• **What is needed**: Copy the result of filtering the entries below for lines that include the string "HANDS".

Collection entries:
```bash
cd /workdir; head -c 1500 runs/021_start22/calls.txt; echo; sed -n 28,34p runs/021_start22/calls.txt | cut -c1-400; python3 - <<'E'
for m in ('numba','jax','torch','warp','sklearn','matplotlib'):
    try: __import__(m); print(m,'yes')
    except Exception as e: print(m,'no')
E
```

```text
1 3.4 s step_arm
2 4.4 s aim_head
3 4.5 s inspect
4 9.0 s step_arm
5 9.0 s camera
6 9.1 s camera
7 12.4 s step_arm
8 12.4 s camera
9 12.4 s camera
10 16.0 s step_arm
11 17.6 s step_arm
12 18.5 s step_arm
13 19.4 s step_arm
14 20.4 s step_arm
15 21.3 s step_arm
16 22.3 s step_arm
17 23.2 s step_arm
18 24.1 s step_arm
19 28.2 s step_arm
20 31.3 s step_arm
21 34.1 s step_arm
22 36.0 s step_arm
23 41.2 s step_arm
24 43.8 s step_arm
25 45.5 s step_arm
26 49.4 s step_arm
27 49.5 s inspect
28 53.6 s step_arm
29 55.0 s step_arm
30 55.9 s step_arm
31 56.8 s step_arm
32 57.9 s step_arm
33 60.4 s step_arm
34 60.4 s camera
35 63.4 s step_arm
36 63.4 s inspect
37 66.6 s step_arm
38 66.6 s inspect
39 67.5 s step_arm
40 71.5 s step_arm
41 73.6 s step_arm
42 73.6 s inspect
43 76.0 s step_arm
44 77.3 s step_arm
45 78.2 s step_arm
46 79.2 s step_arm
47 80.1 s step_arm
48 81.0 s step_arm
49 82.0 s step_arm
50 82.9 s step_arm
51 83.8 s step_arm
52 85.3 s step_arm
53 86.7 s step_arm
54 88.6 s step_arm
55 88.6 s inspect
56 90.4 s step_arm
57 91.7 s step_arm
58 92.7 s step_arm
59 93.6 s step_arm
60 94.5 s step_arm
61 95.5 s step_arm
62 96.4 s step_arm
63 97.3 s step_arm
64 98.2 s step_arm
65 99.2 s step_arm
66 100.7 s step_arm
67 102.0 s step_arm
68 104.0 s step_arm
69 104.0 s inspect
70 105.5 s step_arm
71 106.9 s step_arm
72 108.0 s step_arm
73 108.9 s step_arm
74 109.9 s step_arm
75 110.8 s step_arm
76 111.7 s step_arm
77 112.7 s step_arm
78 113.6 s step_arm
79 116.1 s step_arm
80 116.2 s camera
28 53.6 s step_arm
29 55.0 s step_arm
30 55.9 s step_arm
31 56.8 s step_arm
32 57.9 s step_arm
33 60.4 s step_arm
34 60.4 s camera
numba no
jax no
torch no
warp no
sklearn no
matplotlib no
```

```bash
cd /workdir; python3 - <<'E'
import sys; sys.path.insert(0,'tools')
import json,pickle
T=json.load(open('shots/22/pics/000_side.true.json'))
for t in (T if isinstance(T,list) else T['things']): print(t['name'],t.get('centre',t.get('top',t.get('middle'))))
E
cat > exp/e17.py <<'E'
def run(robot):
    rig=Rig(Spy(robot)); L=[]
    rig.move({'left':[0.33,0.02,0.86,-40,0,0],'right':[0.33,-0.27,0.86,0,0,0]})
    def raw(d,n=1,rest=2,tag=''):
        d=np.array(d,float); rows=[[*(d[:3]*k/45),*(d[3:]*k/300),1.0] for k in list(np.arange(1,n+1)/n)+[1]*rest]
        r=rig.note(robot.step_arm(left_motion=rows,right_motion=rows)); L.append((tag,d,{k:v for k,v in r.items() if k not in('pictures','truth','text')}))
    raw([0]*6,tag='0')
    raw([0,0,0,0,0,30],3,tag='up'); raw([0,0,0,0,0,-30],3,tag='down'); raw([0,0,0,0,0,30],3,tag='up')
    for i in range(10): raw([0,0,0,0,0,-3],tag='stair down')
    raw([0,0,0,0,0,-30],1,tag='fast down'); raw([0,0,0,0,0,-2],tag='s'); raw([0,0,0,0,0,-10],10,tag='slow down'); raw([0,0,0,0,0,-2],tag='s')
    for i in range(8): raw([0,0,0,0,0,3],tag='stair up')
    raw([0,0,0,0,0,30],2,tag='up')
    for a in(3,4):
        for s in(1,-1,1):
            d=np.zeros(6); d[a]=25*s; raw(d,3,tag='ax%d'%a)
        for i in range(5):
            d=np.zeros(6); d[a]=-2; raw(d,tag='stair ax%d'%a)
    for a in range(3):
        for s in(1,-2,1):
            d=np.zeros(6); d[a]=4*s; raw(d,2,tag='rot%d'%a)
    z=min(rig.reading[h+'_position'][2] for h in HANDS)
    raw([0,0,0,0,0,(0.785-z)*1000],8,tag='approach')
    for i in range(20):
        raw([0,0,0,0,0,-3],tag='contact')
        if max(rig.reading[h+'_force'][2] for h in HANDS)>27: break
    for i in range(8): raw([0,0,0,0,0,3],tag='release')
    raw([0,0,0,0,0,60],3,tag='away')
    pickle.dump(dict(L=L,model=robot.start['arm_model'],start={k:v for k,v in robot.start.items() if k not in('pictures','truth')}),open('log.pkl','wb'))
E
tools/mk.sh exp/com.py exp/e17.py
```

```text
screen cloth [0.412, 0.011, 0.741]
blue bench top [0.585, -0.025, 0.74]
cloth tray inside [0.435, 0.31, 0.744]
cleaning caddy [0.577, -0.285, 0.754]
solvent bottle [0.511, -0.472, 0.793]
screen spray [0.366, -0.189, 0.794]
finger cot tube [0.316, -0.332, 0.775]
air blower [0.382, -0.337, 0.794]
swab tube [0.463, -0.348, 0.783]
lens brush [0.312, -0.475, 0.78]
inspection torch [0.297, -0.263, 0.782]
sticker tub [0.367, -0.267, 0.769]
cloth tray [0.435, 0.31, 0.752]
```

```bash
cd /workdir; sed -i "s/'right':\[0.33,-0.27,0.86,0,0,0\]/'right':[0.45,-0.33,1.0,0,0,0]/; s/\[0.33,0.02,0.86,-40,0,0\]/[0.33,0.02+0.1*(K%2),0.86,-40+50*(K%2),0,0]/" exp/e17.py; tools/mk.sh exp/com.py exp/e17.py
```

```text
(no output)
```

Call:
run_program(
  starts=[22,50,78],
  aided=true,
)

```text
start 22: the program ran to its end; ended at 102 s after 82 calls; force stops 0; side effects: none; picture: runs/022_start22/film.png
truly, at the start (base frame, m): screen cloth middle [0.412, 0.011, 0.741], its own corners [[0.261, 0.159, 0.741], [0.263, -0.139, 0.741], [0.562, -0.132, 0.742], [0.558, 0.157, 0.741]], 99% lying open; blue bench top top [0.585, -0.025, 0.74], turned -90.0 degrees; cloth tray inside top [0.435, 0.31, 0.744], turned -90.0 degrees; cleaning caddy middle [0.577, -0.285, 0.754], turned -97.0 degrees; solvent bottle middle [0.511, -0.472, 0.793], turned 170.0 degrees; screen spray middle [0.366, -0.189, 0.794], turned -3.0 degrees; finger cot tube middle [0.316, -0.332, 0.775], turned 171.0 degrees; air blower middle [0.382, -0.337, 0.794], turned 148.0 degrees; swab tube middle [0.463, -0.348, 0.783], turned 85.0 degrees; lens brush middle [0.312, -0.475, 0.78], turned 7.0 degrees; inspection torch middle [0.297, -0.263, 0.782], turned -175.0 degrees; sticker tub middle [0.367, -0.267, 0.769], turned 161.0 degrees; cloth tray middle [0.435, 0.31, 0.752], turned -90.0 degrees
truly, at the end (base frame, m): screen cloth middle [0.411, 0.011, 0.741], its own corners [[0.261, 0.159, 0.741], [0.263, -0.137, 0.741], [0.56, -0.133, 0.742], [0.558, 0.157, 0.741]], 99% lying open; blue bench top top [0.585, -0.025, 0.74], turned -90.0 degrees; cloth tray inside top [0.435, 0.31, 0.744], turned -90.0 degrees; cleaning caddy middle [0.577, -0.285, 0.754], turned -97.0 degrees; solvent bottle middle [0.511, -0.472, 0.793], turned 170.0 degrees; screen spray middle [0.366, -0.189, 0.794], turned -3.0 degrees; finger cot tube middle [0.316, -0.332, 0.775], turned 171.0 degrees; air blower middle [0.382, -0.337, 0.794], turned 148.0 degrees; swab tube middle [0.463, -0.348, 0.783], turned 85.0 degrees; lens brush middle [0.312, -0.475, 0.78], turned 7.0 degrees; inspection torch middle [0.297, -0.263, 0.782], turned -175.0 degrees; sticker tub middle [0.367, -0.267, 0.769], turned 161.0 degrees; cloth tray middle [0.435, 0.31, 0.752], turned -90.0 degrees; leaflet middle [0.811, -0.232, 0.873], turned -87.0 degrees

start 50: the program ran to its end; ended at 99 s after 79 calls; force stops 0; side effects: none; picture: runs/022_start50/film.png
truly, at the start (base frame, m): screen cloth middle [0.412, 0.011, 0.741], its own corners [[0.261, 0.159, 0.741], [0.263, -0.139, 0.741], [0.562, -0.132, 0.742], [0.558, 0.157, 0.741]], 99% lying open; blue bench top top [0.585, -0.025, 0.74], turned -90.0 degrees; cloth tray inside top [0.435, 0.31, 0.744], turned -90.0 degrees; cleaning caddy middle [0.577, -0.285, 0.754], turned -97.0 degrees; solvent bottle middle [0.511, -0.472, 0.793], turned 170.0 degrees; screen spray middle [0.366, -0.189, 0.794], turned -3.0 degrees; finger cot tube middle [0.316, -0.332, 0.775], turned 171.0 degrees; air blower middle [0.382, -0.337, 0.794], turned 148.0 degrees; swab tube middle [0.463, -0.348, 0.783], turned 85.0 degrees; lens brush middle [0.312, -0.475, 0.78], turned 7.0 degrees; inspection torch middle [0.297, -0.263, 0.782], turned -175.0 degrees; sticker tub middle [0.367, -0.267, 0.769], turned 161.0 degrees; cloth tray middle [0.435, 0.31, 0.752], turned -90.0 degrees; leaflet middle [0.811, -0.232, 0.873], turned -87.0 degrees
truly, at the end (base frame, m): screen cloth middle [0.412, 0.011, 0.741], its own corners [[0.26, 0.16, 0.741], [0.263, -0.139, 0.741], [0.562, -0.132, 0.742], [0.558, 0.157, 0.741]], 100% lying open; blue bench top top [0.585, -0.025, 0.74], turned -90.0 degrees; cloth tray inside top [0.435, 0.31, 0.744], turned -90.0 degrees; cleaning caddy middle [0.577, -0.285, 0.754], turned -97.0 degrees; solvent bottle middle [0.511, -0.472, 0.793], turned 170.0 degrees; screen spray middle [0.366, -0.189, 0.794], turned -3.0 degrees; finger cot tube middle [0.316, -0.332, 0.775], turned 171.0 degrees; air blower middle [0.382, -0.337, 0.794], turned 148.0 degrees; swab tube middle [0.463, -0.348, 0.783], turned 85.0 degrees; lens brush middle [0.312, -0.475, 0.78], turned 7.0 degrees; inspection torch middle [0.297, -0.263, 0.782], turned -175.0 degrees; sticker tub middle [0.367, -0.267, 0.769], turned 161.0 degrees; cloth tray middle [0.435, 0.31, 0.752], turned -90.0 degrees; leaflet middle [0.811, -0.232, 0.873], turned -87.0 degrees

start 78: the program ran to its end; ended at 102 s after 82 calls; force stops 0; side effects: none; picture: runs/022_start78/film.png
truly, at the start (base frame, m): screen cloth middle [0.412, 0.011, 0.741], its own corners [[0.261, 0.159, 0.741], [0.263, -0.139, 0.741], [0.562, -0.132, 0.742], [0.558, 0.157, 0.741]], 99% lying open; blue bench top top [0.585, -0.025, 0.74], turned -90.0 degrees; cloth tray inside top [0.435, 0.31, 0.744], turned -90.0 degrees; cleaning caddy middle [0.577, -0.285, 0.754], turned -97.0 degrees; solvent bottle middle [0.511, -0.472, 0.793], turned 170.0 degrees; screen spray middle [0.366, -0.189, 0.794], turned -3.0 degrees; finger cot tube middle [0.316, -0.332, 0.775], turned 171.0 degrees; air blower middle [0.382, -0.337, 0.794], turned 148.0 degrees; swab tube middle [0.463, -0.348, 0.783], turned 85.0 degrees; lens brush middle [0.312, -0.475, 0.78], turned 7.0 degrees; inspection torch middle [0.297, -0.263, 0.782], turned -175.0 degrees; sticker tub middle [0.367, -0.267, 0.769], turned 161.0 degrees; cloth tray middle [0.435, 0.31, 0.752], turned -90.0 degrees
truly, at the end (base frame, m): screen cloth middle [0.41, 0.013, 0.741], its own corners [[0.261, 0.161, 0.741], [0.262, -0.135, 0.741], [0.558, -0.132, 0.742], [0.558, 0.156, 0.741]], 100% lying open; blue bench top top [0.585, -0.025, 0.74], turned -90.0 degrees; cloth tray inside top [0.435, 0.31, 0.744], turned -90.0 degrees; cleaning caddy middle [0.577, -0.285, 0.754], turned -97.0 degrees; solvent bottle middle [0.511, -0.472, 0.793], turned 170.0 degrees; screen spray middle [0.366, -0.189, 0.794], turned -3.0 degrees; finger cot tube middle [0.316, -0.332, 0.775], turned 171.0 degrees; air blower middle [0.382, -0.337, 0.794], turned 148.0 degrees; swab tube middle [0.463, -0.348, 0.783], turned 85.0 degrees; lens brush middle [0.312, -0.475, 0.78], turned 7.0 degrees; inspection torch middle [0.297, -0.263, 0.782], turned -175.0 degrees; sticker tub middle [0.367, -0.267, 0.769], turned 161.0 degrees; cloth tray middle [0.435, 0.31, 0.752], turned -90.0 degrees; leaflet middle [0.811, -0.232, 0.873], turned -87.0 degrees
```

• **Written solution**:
    z=min(rig.reading[h+'_position'][2] for h in HANDS)
        if max(rig.reading[h+'_force'][2] for h in HANDS)>27: break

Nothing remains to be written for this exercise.